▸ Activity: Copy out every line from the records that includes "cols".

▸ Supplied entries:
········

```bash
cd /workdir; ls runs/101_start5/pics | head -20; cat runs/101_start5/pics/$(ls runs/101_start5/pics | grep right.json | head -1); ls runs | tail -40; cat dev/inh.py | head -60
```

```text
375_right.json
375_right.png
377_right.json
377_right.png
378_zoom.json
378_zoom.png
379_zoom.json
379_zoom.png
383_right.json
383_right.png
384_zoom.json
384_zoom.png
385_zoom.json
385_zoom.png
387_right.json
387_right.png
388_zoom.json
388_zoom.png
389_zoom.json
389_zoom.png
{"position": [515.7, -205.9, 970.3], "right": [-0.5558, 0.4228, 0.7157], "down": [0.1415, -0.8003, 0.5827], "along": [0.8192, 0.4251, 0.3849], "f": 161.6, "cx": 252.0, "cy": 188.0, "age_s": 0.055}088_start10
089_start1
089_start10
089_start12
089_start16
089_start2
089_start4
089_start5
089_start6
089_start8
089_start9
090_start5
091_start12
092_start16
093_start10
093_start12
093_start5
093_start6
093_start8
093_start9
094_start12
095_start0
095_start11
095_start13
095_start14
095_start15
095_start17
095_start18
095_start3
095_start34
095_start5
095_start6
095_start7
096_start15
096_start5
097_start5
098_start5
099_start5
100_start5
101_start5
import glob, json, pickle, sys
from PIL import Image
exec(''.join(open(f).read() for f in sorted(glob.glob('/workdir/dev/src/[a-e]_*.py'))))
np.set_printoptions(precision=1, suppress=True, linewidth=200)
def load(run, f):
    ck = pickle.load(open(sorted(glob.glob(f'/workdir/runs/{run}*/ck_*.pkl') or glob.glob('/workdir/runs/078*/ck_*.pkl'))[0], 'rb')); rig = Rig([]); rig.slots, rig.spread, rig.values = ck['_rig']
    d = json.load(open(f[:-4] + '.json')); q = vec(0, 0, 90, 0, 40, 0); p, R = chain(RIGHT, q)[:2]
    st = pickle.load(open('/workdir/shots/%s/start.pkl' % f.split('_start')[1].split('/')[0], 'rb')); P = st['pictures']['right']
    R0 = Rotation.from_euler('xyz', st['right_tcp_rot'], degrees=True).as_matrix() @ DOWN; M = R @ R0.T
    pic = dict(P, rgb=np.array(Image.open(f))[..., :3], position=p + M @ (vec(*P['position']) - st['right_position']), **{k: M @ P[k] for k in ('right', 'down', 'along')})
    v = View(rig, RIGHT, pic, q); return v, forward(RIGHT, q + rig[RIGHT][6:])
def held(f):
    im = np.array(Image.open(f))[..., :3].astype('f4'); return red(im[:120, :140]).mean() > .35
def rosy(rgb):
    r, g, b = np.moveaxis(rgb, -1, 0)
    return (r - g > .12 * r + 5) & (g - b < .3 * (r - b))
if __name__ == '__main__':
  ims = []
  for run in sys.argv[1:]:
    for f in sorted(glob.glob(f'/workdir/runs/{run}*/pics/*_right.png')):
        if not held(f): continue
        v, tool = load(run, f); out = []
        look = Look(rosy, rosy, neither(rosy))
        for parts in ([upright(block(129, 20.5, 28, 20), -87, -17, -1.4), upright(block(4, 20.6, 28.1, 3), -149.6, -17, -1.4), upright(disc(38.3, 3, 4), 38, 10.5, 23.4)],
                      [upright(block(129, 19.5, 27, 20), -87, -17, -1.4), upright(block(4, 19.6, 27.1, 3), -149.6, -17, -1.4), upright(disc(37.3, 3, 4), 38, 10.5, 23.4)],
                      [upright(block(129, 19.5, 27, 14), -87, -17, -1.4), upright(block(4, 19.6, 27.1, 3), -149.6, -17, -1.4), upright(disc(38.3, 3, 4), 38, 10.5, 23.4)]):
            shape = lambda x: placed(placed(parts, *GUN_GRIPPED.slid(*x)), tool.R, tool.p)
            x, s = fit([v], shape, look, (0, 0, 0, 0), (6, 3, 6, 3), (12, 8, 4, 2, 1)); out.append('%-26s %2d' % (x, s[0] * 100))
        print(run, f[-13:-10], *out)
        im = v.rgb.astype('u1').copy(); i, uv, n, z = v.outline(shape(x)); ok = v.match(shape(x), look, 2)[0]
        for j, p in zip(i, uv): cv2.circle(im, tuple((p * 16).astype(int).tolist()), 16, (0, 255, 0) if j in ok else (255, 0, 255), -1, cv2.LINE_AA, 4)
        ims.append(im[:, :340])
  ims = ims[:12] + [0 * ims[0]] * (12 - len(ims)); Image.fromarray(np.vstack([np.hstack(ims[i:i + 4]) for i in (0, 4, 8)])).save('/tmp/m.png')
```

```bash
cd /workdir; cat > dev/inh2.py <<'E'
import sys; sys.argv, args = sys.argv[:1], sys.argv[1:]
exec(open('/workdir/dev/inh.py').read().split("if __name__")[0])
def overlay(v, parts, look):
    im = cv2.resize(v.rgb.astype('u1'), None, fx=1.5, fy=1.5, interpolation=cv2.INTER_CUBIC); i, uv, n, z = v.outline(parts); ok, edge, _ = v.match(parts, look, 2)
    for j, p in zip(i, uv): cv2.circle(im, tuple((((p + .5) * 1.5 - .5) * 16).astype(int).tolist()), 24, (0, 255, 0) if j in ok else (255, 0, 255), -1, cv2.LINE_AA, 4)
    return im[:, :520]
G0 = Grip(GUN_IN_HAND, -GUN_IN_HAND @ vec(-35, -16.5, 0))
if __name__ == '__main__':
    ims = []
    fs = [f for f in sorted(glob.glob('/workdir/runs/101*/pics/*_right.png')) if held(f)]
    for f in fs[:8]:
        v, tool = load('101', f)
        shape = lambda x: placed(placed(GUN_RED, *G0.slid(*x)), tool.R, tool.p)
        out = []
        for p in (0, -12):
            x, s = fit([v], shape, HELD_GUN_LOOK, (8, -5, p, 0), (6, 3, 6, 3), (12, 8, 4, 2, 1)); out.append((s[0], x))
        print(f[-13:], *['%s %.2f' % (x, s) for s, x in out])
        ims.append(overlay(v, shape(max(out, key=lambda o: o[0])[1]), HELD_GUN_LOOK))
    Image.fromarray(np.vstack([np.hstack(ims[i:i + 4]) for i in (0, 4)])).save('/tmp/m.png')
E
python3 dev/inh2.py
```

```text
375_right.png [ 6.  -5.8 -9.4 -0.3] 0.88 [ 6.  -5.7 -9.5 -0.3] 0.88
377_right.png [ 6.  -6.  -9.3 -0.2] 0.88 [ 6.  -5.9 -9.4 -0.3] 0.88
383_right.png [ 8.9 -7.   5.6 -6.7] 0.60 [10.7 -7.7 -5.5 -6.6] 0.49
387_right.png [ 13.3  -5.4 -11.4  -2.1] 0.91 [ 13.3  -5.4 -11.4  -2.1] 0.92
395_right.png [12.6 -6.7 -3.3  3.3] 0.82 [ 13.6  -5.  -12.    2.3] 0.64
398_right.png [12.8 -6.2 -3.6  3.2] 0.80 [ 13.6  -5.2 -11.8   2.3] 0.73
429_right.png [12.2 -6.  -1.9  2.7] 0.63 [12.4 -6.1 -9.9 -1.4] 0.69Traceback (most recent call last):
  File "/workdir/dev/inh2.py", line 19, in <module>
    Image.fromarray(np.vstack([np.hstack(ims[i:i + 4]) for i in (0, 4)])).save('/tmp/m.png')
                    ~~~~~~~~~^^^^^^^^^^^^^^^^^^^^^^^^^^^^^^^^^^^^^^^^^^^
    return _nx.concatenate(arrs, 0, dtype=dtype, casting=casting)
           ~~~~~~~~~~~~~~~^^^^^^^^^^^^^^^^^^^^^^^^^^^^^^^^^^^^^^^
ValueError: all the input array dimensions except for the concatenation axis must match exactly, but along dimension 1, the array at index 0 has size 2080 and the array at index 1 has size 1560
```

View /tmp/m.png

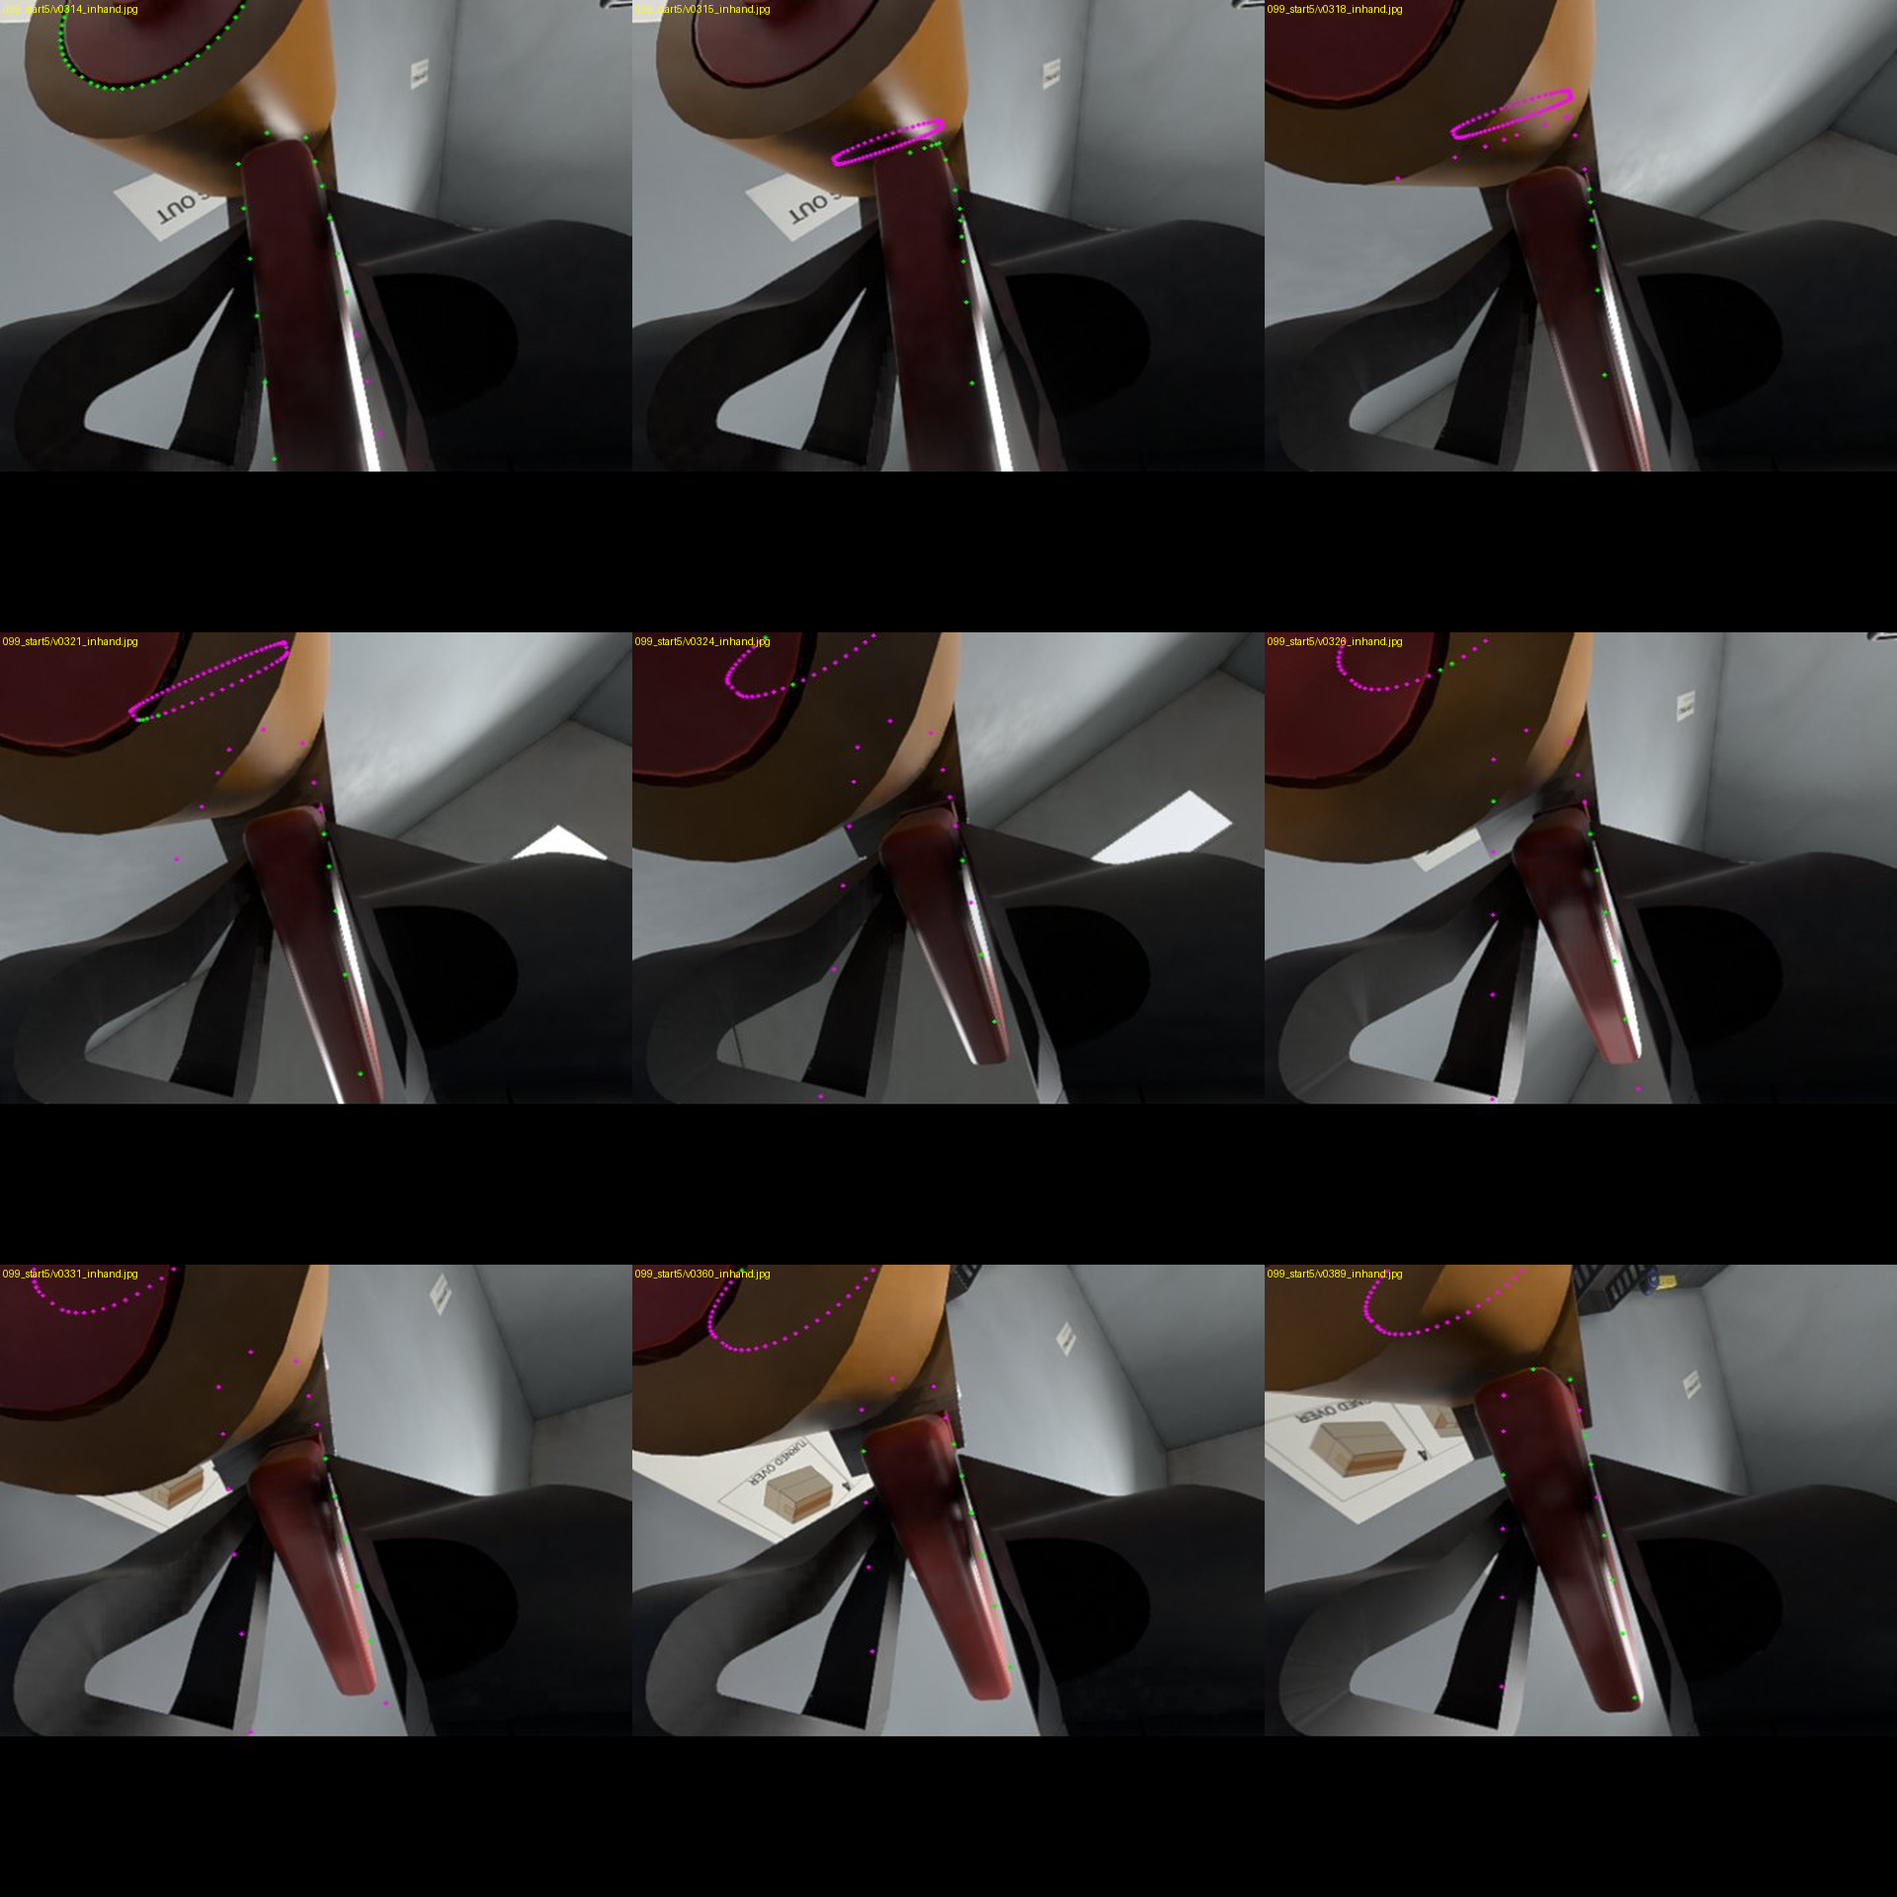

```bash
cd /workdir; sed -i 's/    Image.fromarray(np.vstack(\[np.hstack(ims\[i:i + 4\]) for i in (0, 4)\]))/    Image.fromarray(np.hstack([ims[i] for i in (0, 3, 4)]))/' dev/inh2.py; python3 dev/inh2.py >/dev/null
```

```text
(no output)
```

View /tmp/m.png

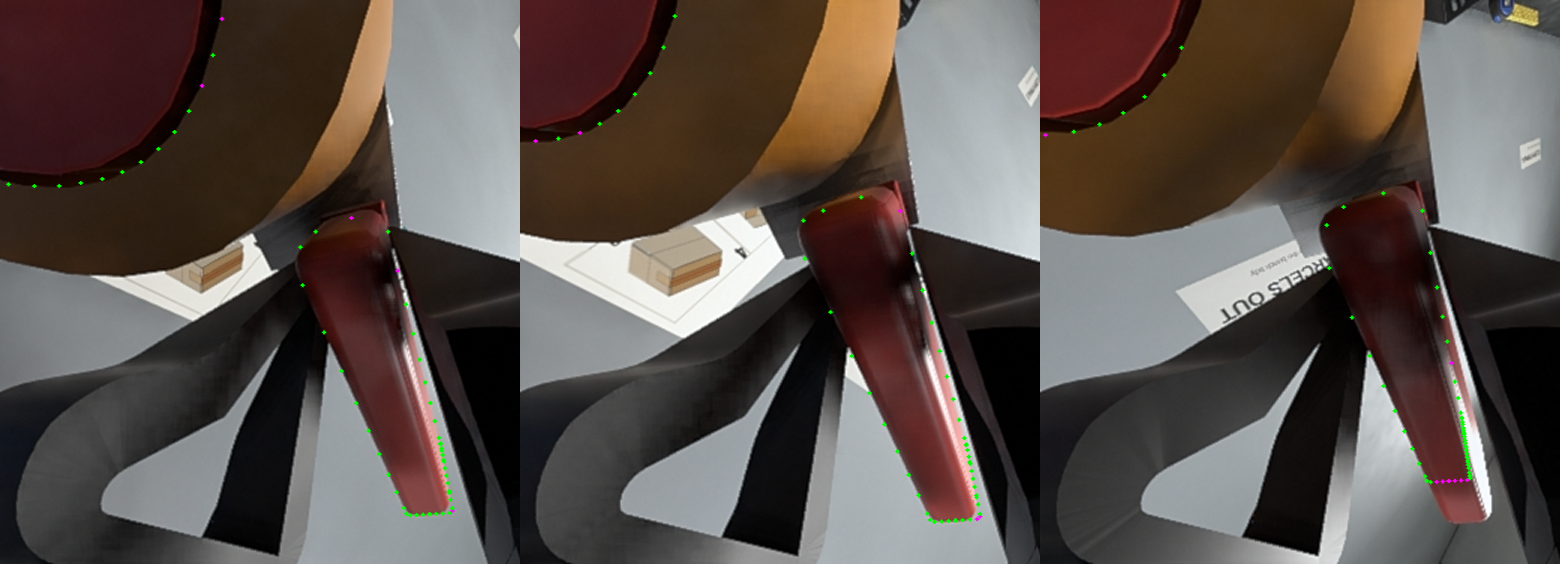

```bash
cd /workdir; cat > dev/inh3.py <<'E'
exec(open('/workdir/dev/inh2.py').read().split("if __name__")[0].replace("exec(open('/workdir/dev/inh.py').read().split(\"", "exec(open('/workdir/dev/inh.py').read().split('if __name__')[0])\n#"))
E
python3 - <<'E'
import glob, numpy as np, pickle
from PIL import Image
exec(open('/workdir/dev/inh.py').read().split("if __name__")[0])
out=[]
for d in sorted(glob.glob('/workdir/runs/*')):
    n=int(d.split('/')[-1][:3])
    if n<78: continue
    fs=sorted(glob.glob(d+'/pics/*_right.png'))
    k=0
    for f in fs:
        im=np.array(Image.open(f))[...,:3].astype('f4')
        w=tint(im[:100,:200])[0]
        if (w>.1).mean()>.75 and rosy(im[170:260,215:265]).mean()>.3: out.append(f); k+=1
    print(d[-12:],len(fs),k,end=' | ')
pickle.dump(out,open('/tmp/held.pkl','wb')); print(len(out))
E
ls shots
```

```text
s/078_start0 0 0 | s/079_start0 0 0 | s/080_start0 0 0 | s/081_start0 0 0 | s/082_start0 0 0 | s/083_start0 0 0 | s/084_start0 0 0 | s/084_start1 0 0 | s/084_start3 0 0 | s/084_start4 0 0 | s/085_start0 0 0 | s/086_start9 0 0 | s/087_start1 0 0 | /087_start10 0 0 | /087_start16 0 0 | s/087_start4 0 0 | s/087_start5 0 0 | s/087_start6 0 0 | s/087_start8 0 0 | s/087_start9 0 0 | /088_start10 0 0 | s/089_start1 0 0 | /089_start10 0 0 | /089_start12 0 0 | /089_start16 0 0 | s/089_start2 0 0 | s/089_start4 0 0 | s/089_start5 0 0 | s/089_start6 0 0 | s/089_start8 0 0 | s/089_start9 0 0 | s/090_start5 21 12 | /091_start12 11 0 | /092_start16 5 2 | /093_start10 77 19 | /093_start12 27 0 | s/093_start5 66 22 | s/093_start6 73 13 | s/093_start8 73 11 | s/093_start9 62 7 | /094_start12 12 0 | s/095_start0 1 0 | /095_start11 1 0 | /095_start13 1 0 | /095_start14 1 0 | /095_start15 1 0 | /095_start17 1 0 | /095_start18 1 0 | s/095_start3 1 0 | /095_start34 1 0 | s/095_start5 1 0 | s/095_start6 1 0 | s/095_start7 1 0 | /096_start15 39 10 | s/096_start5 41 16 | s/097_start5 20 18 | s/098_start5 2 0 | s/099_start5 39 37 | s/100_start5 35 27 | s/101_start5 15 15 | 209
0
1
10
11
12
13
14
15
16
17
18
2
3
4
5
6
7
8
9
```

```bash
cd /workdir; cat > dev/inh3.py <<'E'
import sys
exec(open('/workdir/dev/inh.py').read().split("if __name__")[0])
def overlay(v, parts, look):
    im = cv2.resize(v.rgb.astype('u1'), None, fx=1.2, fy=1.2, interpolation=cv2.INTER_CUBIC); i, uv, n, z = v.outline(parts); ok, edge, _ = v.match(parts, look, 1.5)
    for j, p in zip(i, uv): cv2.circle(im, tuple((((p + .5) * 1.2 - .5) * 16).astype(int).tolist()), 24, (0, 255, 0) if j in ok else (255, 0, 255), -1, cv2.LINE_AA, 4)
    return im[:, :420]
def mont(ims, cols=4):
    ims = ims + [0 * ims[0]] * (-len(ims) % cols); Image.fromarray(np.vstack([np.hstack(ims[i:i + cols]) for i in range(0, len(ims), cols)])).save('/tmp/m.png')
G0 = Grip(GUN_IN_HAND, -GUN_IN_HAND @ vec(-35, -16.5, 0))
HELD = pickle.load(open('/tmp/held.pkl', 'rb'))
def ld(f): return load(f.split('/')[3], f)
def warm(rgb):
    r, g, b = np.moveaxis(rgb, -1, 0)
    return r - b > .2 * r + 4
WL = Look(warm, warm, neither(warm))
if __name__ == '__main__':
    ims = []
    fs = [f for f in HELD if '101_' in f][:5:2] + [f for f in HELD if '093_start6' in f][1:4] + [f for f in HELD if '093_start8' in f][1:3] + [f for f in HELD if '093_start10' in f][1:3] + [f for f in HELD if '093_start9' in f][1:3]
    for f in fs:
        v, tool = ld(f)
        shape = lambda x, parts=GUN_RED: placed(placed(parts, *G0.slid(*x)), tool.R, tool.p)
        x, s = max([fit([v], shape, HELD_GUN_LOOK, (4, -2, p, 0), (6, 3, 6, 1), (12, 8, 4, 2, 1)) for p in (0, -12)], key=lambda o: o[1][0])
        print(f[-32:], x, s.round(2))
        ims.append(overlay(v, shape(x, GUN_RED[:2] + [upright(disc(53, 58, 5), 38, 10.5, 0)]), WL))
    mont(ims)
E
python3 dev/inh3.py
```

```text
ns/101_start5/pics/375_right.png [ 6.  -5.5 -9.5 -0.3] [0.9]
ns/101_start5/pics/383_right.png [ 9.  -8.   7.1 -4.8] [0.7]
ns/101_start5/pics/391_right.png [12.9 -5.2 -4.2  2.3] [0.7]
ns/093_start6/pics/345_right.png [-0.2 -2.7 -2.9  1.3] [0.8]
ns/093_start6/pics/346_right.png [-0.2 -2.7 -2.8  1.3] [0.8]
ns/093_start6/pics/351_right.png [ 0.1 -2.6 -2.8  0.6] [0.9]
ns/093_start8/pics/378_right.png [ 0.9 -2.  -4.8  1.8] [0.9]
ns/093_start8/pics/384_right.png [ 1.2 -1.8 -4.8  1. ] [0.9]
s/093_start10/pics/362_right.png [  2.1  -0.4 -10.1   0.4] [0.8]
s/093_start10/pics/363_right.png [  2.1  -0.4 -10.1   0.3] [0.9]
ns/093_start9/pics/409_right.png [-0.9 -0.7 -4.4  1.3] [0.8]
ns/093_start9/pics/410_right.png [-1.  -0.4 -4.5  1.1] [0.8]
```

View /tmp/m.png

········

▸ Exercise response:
def mont(ims, cols=4):
    ims = ims + [0 * ims[0]] * (-len(ims) % cols); Image.fromarray(np.vstack([np.hstack(ims[i:i + cols]) for i in range(0, len(ims), cols)])).save('/tmp/m.png')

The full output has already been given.